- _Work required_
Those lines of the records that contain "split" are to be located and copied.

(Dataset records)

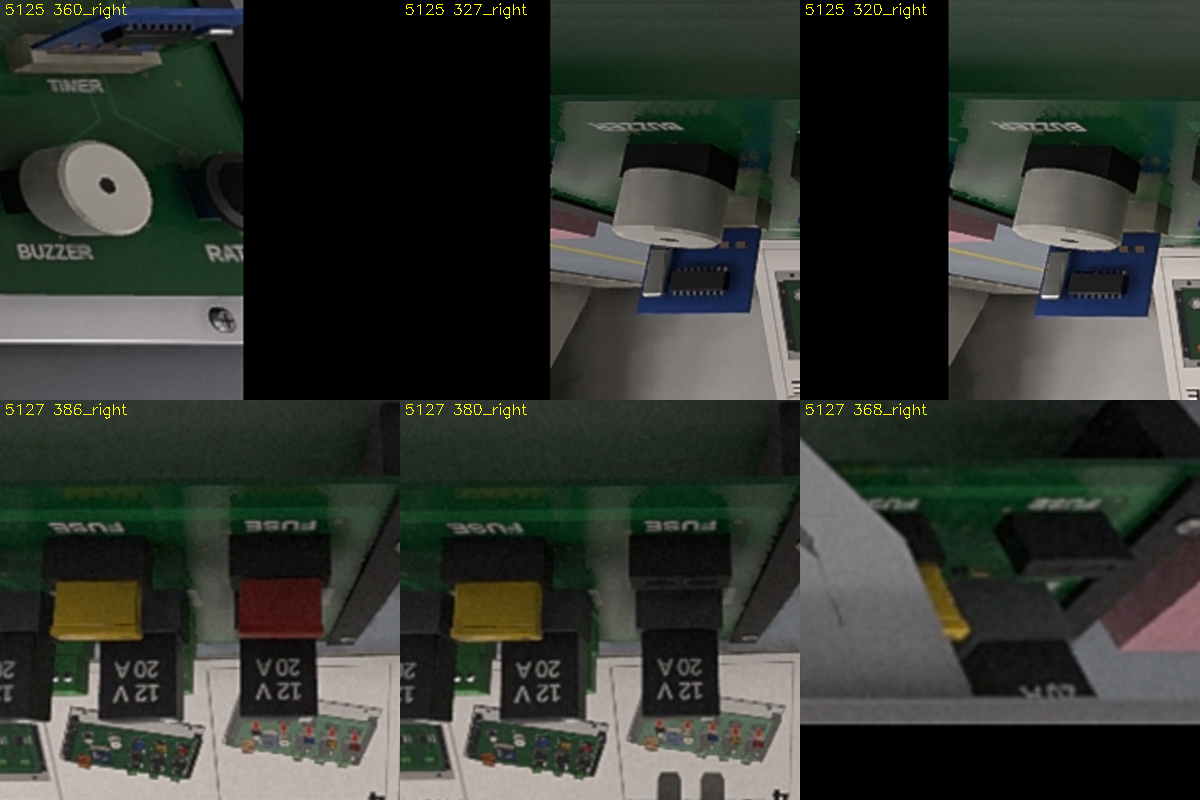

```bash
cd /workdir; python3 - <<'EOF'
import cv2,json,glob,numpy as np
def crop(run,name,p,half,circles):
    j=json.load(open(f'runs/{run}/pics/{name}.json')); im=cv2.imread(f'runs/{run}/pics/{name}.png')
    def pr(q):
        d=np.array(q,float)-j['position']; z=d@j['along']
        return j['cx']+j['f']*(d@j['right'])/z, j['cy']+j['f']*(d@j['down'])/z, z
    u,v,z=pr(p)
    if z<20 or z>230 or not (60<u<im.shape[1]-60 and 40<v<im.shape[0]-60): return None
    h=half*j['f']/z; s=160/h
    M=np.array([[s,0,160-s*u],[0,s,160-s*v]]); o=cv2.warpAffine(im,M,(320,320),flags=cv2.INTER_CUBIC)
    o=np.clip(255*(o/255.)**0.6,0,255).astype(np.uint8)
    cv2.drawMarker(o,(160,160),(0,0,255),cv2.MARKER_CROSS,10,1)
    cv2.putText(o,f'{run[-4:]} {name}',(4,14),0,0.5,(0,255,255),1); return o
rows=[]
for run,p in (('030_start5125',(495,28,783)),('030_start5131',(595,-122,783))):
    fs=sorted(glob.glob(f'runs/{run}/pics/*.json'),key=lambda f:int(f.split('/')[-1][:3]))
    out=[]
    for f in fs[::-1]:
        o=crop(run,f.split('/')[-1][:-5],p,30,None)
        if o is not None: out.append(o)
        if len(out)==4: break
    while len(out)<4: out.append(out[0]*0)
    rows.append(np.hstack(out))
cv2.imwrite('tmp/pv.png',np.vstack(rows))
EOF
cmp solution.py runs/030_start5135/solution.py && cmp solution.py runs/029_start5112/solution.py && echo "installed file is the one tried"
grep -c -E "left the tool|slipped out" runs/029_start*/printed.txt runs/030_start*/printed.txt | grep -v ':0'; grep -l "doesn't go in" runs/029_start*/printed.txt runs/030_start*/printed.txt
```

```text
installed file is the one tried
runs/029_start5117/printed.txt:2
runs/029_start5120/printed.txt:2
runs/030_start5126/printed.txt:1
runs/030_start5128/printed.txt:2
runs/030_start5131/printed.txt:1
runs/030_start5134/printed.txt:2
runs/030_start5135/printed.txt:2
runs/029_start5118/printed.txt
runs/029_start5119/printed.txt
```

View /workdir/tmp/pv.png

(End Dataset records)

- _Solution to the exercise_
    fs=sorted(glob.glob(f'runs/{run}/pics/*.json'),key=lambda f:int(f.split('/')[-1][:3]))
        o=crop(run,f.split('/')[-1][:-5],p,30,None)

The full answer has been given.